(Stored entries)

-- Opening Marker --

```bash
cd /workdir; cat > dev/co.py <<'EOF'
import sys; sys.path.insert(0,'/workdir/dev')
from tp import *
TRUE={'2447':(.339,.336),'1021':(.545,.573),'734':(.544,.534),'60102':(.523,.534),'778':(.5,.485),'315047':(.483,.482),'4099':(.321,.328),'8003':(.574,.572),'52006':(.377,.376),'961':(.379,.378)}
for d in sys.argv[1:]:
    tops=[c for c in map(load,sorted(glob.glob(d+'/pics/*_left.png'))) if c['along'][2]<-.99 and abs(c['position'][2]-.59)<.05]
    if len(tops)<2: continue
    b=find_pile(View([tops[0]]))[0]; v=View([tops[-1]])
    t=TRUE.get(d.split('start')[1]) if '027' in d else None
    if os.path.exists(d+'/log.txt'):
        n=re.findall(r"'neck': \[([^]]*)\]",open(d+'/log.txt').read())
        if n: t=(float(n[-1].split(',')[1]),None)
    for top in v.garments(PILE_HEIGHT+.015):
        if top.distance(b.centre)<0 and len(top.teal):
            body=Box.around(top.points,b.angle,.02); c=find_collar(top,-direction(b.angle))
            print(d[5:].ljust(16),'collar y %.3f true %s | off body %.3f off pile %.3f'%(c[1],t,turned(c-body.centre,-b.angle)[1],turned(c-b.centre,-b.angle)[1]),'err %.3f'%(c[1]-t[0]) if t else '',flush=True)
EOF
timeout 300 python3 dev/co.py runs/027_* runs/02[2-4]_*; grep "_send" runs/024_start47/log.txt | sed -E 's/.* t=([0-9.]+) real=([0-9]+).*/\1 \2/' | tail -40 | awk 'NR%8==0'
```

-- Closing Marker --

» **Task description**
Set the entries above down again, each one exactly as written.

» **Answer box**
```bash
cd /workdir; cat > dev/co.py <<'EOF'
import sys; sys.path.insert(0,'/workdir/dev')
from tp import *
TRUE={'2447':(.339,.336),'1021':(.545,.573),'734':(.544,.534),'60102':(.523,.534),'778':(.5,.485),'315047':(.483,.482),'4099':(.321,.328),'8003':(.574,.572),'52006':(.377,.376),'961':(.379,.378)}
for d in sys.argv[1:]:
    tops=[c for c in map(load,sorted(glob.glob(d+'/pics/*_left.png'))) if c['along'][2]<-.99 and abs(c['position'][2]-.59)<.05]
    if len(tops)<2: continue
    b=find_pile(View([tops[0]]))[0]; v=View([tops[-1]])
    t=TRUE.get(d.split('start')[1]) if '027' in d else None
    if os.path.exists(d+'/log.txt'):
        n=re.findall(r"'neck': \[([^]]*)\]",open(d+'/log.txt').read())
        if n: t=(float(n[-1].split(',')[1]),None)
    for top in v.garments(PILE_HEIGHT+.015):
        if top.distance(b.centre)<0 and len(top.teal):
            body=Box.around(top.points,b.angle,.02); c=find_collar(top,-direction(b.angle))
            print(d[5:].ljust(16),'collar y %.3f true %s | off body %.3f off pile %.3f'%(c[1],t,turned(c-body.centre,-b.angle)[1],turned(c-b.centre,-b.angle)[1]),'err %.3f'%(c[1]-t[0]) if t else '',flush=True)
EOF
timeout 300 python3 dev/co.py runs/027_* runs/02[2-4]_*; grep "_send" runs/024_start47/log.txt | sed -E 's/.* t=([0-9.]+) real=([0-9]+).*/\1 \2/' | tail -40 | awk 'NR%8==0'
```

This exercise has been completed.